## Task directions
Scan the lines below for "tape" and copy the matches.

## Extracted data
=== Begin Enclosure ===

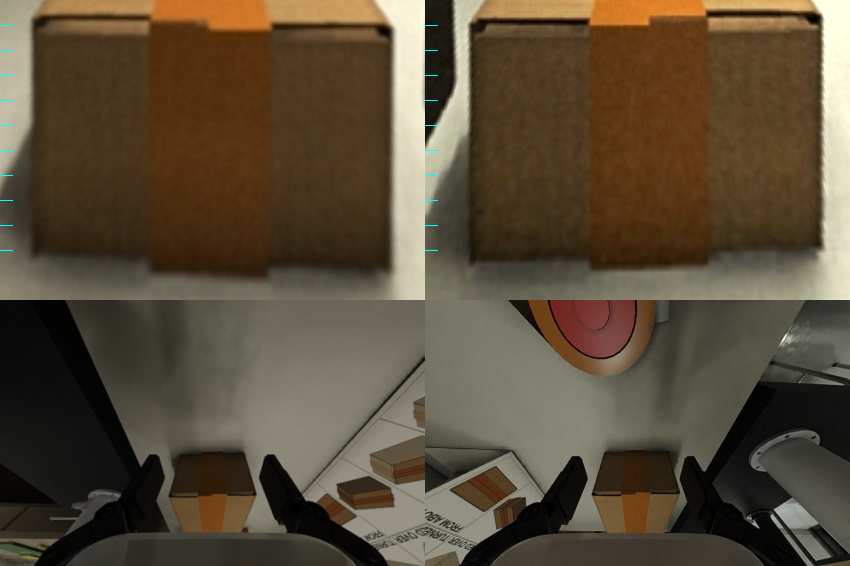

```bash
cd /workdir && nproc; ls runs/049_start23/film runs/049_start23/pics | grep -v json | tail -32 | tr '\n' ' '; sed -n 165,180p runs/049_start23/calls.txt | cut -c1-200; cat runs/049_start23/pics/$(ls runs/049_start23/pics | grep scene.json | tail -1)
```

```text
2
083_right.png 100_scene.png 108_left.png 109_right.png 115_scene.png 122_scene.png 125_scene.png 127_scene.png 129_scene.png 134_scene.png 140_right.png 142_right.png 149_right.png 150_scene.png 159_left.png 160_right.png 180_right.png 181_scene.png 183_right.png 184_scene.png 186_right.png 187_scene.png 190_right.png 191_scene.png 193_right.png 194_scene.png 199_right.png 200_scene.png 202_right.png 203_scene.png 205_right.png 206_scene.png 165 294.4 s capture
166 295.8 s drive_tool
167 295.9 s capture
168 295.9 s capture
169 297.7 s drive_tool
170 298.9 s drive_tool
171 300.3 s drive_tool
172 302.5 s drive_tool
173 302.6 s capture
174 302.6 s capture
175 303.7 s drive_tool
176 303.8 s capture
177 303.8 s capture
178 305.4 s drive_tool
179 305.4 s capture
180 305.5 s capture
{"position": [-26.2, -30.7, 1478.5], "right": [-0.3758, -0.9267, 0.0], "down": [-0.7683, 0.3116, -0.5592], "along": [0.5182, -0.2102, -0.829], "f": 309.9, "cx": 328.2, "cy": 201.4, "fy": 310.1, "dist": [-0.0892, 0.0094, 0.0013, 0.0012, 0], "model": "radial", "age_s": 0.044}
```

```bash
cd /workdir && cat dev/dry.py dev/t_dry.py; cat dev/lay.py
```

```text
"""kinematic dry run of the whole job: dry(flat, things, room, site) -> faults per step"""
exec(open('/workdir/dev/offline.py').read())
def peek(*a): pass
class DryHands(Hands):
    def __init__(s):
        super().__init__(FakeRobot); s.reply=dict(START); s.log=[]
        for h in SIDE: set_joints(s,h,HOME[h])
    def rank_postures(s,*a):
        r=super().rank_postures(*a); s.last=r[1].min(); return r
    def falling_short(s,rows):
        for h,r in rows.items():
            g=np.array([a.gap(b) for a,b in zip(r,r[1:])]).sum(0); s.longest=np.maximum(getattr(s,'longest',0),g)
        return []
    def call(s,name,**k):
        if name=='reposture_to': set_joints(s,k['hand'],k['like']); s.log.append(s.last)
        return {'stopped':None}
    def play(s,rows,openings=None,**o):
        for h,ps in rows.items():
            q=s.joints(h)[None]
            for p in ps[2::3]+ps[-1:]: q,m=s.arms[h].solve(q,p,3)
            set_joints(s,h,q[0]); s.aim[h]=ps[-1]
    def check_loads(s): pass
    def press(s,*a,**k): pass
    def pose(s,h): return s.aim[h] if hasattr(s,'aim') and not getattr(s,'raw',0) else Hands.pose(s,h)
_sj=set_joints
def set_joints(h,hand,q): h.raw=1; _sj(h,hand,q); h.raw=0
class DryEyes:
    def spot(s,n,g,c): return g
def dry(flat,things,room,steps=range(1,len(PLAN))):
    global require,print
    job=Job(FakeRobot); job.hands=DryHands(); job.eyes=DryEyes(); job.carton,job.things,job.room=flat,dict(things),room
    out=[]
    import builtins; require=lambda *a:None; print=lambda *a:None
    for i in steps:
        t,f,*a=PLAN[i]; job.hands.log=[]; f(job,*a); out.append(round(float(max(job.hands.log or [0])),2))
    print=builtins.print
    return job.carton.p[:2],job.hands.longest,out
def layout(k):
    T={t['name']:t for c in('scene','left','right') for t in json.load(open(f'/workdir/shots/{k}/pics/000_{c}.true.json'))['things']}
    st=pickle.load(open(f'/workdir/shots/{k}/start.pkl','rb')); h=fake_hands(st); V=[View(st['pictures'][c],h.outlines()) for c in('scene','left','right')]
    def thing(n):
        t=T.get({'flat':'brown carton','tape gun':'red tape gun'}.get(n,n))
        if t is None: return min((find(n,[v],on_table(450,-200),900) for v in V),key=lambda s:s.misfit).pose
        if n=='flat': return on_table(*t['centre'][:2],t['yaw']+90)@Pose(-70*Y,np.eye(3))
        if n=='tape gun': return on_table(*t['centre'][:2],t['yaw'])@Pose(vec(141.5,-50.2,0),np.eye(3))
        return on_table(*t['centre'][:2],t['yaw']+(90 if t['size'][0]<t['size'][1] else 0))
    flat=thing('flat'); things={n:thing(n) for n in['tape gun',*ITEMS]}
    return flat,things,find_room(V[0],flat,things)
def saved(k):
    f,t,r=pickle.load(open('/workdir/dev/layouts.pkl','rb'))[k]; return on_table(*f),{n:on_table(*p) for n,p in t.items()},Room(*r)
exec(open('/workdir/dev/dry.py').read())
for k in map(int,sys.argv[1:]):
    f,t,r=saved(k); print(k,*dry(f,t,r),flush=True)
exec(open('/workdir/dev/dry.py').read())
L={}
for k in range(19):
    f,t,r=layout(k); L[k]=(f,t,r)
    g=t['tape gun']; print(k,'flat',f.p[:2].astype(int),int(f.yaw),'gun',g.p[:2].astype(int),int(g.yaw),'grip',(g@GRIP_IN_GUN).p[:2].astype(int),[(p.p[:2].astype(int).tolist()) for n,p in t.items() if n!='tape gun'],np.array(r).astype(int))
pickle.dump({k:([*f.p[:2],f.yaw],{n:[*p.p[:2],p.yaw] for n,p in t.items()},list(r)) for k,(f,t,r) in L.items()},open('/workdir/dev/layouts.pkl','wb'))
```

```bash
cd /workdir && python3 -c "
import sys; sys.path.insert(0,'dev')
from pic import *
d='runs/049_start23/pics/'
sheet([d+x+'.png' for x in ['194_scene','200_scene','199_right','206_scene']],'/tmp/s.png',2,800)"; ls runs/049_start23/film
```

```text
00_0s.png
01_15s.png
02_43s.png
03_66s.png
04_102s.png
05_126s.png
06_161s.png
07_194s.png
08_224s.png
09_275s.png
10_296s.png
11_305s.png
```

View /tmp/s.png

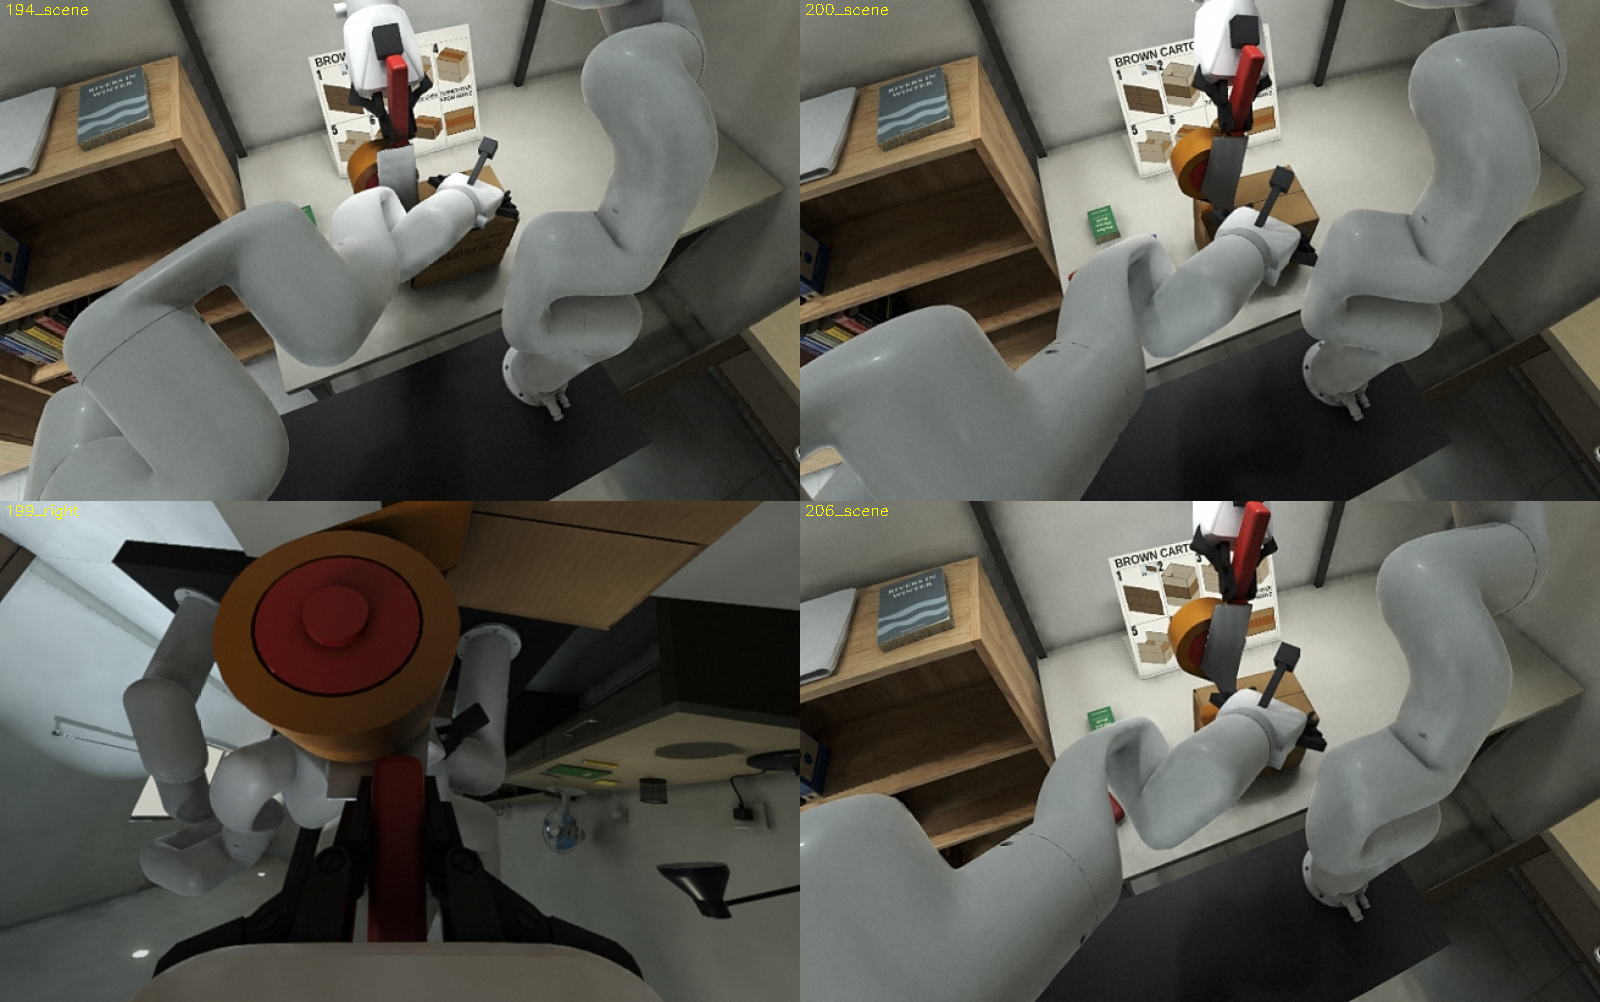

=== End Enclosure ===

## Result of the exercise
        t=T.get({'flat':'brown carton','tape gun':'red tape gun'}.get(n,n))
        if n=='tape gun': return on_table(*t['centre'][:2],t['yaw'])@Pose(vec(141.5,-50.2,0),np.eye(3))
    flat=thing('flat'); things={n:thing(n) for n in['tape gun',*ITEMS]}
    g=t['tape gun']; print(k,'flat',f.p[:2].astype(int),int(f.yaw),'gun',g.p[:2].astype(int),int(g.yaw),'grip',(g@GRIP_IN_GUN).p[:2].astype(int),[(p.p[:2].astype(int).tolist()) for n,p in t.items() if n!='tape gun'],np.array(r).astype(int))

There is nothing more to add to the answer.